Daytona USA 2: Battle on the Edge (known simply as in Japan, and Sega Racing Classic 2 in a 2023 release because of a licensing issue) is an arcade racing game released by Sega in 1998 as a follow-up to the extremely successful Daytona USA.

==Gameplay==

A notable change from the first game is the ability to select a car and corresponding driver, each with varying capabilities. The game also includes the "slingshot" technique known from NASCAR and real-world driving, whereby a car closely following behind another car (known as drafting) gains a boost in speed from the reduced aerodynamic drag on the front of the car.

The game has three courses: Forest Dome, a beginner course with 8 laps with a distance of 1 mi; Joypolis Amusement Park, an advanced course with 4 laps with a distance of 2.5 mi; and Virtua City, an expert course with 2 laps with a distance of 5 mi. As in Daytona USA (1994), mirrored versions of the tracks can be played if the player holds down the Start button when selecting the course. Finishing a race in the top 3 in any course allows the player to view an "ending" and see the game credits.

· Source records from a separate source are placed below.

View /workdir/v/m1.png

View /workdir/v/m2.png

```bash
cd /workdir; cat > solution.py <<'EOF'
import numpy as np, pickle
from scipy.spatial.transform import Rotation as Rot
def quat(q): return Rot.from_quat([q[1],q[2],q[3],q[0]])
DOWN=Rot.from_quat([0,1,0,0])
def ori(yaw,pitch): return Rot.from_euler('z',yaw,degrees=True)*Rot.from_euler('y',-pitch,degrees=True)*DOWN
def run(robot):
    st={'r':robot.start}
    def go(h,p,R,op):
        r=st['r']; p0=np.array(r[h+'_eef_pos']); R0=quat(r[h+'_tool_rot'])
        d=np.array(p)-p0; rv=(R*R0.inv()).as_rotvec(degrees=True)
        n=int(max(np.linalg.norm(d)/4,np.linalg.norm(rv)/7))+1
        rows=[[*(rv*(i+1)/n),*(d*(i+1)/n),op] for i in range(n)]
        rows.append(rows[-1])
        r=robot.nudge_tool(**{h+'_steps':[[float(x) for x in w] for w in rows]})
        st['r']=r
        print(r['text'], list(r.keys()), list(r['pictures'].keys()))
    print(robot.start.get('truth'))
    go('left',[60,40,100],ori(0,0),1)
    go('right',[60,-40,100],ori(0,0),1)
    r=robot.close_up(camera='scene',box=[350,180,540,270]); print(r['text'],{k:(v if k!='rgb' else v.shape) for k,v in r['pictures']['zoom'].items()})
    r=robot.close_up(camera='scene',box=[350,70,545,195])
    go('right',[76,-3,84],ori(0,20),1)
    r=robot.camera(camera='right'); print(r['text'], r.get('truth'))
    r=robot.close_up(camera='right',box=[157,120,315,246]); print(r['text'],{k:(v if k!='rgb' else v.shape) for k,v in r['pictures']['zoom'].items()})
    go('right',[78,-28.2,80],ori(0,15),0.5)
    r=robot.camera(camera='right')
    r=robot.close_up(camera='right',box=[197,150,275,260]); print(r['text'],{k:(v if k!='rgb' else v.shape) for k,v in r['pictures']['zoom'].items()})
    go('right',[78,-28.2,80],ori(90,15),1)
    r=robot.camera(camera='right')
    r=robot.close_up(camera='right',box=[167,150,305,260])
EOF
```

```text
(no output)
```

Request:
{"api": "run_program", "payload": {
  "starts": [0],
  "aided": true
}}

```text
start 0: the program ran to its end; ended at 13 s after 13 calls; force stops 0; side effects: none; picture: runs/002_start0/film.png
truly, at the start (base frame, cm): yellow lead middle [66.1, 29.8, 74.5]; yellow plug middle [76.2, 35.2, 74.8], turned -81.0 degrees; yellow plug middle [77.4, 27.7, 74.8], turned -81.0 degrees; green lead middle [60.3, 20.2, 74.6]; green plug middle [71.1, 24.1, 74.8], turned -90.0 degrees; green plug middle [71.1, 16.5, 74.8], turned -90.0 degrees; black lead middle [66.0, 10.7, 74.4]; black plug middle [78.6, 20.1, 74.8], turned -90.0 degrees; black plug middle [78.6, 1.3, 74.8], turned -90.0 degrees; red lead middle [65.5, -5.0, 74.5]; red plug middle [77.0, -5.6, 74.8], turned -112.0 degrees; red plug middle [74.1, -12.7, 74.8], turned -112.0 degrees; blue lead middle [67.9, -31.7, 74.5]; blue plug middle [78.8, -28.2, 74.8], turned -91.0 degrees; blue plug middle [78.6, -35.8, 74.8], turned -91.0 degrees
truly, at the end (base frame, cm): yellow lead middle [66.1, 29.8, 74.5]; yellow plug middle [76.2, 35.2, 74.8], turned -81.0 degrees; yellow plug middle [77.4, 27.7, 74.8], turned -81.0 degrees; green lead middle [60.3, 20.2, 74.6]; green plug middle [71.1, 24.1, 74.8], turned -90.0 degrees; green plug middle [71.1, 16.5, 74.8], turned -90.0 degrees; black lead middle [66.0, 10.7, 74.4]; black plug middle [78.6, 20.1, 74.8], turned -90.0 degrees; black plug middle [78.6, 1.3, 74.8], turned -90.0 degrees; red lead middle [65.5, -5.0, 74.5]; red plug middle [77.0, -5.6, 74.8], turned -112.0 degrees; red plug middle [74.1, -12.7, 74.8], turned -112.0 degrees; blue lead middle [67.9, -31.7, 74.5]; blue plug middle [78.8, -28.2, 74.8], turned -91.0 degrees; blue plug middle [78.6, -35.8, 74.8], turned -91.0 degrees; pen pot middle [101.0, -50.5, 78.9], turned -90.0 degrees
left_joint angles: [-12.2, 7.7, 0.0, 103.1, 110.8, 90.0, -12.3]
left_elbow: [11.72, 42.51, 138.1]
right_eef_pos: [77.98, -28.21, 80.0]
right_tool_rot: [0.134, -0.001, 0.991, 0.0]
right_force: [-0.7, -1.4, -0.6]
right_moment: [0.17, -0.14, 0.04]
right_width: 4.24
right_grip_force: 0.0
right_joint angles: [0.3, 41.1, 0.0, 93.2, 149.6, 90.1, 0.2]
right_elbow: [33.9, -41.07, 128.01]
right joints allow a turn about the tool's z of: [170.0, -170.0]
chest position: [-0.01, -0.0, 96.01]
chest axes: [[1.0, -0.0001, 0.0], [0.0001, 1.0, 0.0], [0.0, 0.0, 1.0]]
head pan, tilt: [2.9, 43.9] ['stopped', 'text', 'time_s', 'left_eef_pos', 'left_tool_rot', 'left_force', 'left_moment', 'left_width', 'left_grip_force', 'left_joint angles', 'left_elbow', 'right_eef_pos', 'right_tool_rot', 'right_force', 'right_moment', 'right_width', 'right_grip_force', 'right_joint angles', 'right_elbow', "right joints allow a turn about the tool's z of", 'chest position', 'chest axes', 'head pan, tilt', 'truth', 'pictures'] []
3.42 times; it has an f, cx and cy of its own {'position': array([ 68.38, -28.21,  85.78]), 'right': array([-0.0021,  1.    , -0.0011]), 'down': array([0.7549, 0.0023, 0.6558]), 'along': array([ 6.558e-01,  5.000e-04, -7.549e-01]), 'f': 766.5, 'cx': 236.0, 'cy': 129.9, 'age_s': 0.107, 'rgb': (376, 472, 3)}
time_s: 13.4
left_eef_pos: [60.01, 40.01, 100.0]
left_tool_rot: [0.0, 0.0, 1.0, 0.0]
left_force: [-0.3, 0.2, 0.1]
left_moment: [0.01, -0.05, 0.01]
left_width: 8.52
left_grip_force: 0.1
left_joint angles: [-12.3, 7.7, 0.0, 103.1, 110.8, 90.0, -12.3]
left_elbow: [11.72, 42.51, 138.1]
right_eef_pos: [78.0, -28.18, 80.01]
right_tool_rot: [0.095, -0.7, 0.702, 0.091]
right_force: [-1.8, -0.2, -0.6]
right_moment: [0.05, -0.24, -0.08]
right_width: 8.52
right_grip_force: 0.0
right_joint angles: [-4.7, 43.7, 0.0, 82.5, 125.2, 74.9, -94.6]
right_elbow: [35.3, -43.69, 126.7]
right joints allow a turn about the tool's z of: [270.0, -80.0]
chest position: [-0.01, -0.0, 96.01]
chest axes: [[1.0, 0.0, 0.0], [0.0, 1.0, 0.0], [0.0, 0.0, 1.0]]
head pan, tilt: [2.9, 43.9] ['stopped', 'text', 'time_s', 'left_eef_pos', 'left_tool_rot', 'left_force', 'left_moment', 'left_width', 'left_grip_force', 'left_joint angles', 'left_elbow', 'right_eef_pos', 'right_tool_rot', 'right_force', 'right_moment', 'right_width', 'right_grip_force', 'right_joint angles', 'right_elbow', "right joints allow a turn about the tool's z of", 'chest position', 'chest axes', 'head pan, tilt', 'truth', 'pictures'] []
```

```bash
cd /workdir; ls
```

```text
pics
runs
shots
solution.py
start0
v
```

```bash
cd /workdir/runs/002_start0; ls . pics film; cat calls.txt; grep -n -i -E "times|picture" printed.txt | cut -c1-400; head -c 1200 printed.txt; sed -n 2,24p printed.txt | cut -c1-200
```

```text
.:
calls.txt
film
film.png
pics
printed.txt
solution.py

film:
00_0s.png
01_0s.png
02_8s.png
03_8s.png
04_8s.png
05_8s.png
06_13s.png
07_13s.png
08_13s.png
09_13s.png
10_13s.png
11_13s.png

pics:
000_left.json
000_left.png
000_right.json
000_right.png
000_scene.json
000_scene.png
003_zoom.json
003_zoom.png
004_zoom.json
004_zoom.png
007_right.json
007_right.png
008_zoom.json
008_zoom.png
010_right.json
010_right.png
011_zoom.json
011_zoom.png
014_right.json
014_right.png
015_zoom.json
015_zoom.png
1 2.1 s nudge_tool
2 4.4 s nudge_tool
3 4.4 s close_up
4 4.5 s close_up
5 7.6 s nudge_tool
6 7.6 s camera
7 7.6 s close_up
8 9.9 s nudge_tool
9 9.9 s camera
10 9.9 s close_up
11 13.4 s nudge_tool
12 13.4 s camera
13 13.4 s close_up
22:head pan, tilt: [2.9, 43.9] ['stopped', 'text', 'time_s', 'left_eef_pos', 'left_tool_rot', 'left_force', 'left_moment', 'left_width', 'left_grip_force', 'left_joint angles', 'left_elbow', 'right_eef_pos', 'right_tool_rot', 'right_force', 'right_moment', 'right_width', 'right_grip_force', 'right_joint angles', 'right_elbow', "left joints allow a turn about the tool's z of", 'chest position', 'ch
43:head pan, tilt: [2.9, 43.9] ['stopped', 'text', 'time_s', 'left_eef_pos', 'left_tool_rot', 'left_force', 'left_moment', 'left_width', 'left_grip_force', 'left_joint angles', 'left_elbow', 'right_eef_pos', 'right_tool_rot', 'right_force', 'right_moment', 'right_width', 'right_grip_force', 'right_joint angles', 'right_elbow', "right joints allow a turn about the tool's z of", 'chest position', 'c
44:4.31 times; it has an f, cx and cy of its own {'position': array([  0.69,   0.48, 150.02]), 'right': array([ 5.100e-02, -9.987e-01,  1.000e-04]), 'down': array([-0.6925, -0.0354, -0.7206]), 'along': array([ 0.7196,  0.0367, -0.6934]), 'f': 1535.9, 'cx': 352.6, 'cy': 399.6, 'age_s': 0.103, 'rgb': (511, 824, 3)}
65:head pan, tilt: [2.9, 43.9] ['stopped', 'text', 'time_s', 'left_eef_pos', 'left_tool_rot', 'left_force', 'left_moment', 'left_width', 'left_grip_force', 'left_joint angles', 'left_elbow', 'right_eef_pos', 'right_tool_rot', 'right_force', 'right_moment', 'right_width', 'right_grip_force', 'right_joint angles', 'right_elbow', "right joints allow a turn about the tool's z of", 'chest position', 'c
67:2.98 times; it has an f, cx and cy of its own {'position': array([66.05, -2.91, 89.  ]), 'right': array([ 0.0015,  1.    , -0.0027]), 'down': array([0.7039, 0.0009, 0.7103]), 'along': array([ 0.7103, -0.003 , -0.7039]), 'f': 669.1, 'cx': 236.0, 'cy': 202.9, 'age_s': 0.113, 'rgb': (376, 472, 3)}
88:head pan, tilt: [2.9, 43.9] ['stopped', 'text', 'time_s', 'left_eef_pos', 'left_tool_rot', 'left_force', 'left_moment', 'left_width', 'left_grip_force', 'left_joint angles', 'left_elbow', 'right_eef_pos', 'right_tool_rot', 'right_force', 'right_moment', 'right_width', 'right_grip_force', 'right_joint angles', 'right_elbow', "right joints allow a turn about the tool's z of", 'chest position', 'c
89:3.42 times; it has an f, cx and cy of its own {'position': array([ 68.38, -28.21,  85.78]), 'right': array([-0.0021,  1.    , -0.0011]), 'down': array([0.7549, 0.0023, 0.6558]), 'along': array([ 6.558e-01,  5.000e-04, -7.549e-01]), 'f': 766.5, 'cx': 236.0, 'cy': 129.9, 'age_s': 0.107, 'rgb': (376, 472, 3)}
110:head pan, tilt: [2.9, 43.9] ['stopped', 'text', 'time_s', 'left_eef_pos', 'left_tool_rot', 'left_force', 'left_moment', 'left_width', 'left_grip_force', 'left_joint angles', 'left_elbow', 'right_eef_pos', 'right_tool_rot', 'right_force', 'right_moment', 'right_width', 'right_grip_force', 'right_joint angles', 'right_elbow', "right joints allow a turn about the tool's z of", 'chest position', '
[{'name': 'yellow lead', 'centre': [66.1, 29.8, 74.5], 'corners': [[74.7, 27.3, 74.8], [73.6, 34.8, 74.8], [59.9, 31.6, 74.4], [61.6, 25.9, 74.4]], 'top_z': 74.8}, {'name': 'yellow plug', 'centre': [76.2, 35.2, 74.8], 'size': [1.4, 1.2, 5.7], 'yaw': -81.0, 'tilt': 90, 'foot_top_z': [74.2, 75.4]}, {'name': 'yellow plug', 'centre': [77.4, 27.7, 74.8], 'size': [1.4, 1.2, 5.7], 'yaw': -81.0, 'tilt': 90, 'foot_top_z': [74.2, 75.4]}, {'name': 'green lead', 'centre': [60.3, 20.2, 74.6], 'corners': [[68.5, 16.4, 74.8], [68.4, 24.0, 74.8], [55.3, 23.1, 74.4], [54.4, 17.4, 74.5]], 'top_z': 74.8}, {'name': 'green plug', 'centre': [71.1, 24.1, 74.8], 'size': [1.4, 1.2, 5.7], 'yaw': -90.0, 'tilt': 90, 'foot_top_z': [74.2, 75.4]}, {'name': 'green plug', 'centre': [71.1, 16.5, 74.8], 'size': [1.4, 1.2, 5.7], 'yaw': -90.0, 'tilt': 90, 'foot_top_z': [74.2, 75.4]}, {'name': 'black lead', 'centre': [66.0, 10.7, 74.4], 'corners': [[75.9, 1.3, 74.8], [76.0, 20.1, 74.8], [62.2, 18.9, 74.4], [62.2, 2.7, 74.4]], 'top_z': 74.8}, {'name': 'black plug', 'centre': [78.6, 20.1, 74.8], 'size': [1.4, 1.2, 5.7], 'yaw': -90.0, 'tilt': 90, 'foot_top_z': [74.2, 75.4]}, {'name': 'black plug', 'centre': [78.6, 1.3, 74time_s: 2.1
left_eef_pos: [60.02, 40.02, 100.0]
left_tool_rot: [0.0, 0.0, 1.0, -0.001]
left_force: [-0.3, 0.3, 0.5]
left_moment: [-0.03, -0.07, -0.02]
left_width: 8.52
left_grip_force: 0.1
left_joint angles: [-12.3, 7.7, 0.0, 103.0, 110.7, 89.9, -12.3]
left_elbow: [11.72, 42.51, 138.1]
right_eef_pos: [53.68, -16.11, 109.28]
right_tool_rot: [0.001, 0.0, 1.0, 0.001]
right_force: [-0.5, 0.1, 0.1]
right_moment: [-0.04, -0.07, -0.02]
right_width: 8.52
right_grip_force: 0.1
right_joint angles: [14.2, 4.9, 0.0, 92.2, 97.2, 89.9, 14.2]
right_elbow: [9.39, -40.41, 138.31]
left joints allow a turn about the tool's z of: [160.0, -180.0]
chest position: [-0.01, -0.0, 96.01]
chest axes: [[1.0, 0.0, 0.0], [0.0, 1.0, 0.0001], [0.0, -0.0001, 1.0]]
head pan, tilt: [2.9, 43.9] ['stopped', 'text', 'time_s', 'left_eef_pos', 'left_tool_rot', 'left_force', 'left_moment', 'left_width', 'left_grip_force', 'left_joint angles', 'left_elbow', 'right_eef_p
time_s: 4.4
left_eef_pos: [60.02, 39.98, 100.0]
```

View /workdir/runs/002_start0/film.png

Several modes are available. As in Daytona USA (1994), the 'time lap' mode can be accessed by holding down start at the transmission select screen. An arcade operator can use the service menu to activate Grand Prix or Endurance which increases the number of laps in a game.

==Release history==

Daytona USA 2 was released in arcades in 1998. The majority of the arcade cabinets were released as deluxe models (with far fewer Twin Cabinets), which could be linked together for up to sixteen players.

The game was not released on home video game consoles until 2023 when Sega included the "Power Edition" version (see below) within the in-game videogame arcade inside Like a Dragon Gaiden: The Man Who Erased His Name. In 2025, the original edition of Daytona USA 2 was included within the in-game arcade of Like a Dragon: Pirate Yakuza in Hawaii. Sega re-titled the in-game game as Sega Racing Classic 2 because they no longer held a NASCAR trademark license.

==Power Edition==
In late 1998, Sega released an updated version named Daytona USA 2: Power Edition with several changes to art and programming.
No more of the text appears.